Author's Note: It seems it has been a long time for our species to understand there is significant communication among and between just about everything on the planet. Here, in "Keening the Shades" the coyotes, their cousins, the dogs, the natural mysteries of a desert valley, ghosts and lost ancestors, come together in a communal exchange.
Keening the Shades
It was the Celtic bards who originally gave the lyrics to the funeral caoinan and led the lamentations of the chorus to guide the souls of the dead to the afterlife. Songlines The dogs are keening again tonight. They’ve come out from their domestic homes, into their backyards on the ridge over the wild valley to sympathize with the coyotes, who are also keening, as if in unison they will bring back lost ancestors, a pack with greater power than their own, a plaintive communal longing, without evidence of a kill.
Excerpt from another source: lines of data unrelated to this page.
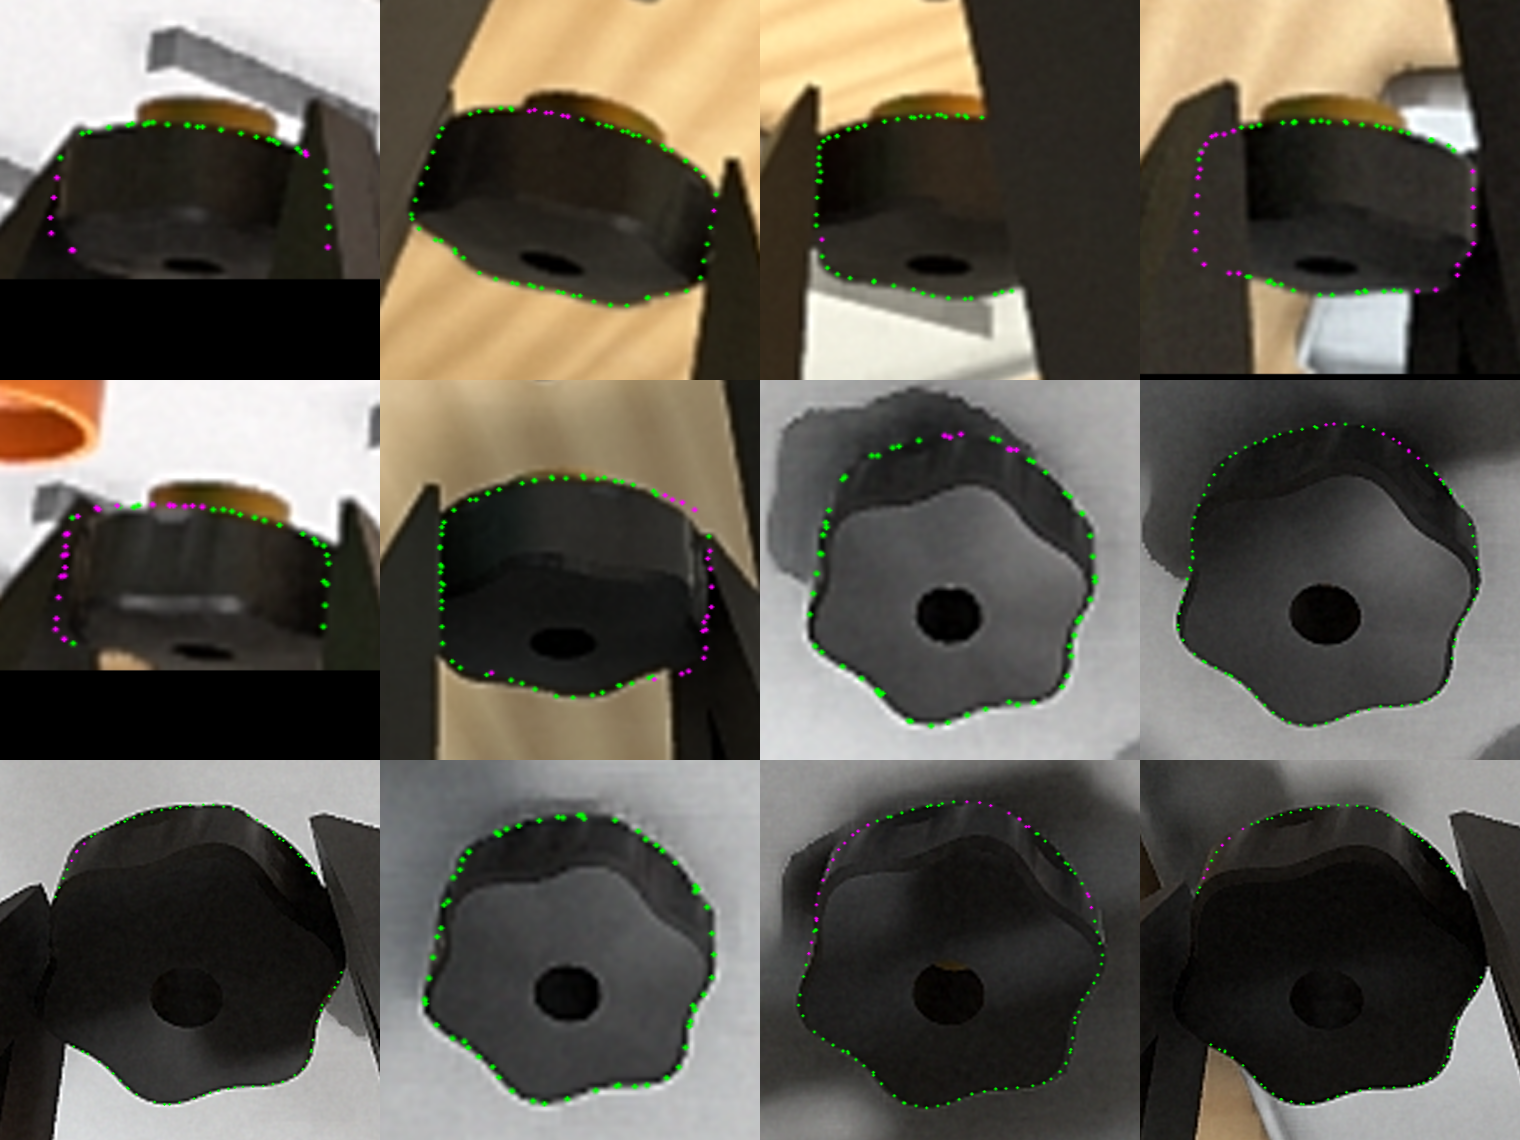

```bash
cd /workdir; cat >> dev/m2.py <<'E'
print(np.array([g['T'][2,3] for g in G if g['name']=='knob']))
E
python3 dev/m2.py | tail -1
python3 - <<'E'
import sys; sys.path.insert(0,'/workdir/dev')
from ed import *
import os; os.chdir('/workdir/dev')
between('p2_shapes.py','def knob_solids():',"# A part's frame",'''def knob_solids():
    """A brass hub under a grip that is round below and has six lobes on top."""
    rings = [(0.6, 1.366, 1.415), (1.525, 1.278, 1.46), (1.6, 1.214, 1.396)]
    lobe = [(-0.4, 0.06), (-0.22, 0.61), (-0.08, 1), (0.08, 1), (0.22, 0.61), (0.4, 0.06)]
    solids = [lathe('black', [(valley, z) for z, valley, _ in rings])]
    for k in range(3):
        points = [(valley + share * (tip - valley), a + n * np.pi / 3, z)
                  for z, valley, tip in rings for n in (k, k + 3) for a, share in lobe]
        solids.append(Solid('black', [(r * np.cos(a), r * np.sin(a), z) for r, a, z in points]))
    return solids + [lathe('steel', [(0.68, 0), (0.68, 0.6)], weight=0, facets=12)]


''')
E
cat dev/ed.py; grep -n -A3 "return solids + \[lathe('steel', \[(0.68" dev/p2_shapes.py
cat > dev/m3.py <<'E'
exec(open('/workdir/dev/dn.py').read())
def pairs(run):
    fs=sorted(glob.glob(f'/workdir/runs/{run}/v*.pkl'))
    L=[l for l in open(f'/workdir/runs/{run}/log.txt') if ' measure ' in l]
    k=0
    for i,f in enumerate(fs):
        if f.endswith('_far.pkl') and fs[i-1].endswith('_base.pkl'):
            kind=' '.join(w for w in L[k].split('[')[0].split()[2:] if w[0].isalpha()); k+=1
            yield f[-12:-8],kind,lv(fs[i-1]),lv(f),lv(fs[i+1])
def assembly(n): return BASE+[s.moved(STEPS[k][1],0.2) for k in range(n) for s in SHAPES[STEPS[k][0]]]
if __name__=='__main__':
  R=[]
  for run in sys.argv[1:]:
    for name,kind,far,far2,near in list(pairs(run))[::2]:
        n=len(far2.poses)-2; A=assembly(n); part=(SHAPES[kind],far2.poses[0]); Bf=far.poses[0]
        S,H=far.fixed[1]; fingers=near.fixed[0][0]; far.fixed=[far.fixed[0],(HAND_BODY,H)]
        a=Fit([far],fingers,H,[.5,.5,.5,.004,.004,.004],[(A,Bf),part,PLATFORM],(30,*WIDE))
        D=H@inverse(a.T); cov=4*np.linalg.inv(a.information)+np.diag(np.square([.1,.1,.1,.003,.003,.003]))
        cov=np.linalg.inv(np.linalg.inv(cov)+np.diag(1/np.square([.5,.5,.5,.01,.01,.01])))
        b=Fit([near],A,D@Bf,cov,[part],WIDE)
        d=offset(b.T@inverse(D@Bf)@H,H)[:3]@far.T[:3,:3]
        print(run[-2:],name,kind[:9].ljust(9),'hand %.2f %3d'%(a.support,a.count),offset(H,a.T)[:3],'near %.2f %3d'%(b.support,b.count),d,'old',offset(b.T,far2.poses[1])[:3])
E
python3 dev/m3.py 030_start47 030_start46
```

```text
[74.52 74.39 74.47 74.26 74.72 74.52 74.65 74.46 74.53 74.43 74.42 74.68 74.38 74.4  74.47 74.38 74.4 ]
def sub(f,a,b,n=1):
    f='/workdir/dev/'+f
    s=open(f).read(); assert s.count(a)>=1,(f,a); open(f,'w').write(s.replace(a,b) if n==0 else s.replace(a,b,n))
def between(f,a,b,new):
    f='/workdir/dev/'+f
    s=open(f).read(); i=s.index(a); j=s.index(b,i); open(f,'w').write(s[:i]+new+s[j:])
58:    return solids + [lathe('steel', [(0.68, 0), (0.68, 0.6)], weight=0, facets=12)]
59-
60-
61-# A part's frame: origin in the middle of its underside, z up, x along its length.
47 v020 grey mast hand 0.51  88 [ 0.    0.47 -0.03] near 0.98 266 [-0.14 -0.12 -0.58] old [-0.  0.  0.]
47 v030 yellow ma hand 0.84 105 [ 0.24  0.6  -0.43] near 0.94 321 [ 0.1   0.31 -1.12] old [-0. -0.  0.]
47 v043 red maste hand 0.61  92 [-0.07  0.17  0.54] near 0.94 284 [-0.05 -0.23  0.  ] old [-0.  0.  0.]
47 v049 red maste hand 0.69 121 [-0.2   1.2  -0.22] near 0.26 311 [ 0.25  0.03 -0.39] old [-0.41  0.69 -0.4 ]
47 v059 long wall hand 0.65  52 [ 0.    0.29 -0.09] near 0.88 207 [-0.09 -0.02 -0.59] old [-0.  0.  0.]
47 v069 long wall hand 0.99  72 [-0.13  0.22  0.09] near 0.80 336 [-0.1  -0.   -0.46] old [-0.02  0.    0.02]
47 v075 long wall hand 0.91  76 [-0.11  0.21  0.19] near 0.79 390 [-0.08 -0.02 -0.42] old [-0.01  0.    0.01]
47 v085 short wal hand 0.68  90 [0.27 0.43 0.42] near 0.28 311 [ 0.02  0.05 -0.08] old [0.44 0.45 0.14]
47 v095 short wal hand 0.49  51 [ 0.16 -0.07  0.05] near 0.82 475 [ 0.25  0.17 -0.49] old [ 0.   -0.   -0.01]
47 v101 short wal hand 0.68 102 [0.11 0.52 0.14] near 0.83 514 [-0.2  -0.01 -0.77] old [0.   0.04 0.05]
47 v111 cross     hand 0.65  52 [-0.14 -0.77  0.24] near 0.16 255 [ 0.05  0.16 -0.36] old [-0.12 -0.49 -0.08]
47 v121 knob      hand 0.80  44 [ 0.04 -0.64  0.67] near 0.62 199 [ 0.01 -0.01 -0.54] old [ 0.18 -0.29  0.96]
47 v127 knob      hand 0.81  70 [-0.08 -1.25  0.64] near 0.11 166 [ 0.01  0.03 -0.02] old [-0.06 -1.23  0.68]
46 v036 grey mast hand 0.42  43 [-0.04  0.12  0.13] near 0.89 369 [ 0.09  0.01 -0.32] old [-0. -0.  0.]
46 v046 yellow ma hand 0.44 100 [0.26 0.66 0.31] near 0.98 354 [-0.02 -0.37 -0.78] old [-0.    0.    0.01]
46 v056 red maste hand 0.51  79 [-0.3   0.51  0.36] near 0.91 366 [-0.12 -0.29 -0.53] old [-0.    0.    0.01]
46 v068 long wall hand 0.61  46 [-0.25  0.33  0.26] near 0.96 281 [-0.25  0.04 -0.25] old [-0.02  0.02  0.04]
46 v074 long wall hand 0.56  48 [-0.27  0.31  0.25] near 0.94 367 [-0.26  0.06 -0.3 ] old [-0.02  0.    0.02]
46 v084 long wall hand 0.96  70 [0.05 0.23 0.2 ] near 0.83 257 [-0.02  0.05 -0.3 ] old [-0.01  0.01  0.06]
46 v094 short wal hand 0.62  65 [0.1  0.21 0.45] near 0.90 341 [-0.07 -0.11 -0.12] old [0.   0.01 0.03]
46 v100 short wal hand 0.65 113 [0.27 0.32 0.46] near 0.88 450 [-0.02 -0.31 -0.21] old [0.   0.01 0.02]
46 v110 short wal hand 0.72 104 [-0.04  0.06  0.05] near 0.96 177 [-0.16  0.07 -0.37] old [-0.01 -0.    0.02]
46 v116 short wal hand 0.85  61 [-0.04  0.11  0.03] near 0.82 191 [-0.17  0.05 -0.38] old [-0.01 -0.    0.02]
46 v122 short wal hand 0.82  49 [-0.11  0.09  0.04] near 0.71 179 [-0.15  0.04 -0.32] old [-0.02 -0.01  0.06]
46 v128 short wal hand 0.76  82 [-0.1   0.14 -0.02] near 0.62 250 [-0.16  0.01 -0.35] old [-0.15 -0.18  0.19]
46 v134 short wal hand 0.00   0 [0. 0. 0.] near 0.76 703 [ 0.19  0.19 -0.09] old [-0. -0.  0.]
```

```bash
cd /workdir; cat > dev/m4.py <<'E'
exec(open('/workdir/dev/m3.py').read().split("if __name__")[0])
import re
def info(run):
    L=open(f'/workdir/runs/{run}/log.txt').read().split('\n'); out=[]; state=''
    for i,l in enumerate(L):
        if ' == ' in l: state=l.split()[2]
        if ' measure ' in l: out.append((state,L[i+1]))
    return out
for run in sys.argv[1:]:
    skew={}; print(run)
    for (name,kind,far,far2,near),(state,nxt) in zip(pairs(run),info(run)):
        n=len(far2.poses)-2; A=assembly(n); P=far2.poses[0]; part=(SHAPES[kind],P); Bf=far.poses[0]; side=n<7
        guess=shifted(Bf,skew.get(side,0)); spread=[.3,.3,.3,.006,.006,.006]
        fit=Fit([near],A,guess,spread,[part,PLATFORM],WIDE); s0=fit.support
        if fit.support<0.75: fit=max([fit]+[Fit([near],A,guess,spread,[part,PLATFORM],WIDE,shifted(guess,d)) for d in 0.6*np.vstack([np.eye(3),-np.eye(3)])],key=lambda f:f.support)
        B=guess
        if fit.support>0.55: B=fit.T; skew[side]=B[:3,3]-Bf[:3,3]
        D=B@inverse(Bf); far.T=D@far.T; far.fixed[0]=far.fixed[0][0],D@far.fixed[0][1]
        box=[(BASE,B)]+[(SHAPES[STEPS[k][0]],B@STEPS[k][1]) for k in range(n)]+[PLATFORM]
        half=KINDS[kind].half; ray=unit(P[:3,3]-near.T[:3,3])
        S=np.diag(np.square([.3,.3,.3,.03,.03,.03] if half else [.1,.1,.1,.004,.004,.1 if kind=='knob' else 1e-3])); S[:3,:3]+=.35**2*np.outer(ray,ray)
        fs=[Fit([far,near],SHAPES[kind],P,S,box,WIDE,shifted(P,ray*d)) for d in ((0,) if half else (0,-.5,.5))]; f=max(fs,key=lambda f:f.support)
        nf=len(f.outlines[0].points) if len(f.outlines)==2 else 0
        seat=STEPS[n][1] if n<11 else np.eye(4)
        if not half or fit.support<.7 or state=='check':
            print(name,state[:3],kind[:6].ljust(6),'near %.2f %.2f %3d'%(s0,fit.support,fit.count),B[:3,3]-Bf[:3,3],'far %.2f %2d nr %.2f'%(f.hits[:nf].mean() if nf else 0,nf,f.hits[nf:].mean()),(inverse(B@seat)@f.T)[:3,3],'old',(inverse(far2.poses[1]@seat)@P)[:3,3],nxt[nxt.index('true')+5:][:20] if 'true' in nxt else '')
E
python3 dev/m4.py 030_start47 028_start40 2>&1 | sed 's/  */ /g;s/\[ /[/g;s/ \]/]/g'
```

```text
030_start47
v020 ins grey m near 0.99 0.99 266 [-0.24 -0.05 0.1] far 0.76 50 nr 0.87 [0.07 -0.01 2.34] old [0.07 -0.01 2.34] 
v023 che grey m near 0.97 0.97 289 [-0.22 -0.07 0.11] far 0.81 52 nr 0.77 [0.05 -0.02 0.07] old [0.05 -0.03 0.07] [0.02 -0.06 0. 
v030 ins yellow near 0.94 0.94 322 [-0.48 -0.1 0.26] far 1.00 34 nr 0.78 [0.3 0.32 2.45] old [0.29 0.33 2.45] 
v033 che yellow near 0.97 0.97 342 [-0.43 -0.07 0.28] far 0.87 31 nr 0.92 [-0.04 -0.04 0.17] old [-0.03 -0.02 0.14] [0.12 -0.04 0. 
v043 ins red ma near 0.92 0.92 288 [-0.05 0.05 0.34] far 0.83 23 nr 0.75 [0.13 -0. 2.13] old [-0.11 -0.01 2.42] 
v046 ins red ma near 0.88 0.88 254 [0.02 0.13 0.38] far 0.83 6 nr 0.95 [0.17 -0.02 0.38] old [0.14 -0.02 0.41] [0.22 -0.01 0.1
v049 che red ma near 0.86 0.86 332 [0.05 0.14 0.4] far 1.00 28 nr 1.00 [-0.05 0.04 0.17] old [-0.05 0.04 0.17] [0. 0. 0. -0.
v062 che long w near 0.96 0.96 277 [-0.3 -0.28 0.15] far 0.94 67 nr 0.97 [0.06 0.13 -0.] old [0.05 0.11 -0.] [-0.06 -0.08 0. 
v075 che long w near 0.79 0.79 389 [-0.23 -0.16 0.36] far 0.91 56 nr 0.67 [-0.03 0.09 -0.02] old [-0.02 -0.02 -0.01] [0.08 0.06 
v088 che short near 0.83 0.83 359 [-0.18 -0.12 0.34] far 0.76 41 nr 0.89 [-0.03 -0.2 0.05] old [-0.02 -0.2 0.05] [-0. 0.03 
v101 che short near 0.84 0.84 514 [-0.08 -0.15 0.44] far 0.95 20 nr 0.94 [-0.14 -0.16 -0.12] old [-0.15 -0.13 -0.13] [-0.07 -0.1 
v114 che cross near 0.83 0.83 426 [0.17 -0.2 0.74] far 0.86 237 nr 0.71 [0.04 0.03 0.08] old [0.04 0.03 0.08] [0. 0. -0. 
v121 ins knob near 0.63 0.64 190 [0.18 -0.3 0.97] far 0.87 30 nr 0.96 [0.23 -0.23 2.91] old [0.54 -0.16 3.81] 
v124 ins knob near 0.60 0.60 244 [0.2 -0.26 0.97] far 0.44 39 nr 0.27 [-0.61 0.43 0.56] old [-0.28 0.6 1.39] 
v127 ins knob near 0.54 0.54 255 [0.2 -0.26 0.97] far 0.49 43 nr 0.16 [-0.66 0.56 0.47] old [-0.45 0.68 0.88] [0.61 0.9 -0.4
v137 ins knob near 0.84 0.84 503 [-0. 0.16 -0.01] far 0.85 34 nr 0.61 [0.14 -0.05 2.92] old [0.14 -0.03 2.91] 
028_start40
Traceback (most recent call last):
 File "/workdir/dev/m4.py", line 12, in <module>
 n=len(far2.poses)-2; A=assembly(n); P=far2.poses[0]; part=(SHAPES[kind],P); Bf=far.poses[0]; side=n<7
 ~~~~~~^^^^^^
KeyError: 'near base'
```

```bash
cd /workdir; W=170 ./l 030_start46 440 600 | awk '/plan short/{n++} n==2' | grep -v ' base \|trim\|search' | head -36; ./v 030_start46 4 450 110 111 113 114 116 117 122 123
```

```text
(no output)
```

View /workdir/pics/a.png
Ghostings The ghosts of memory are in the wailings, just as the moon-ghost pulls the tides out and in, just as the hermit of history keens too for the shapes that emerge from rain and in the mists of rain, umbrae from starlight, o the ghosts are dancing tonight, ghosts of chance and excess, compromise and reluctance, and when wind and rain cease, they cease also. Nominals The ghosts of history appear to reappear in abandoned school hallways still polished by song, in the shades of a blood-red moon, and the ghosts of our longings drift over sunsets and moonsets— the gliding in and the gliding out— in nominals, over the vascular tunics of luminous eyes, over the rainbows of the heart and through the heart in its rain.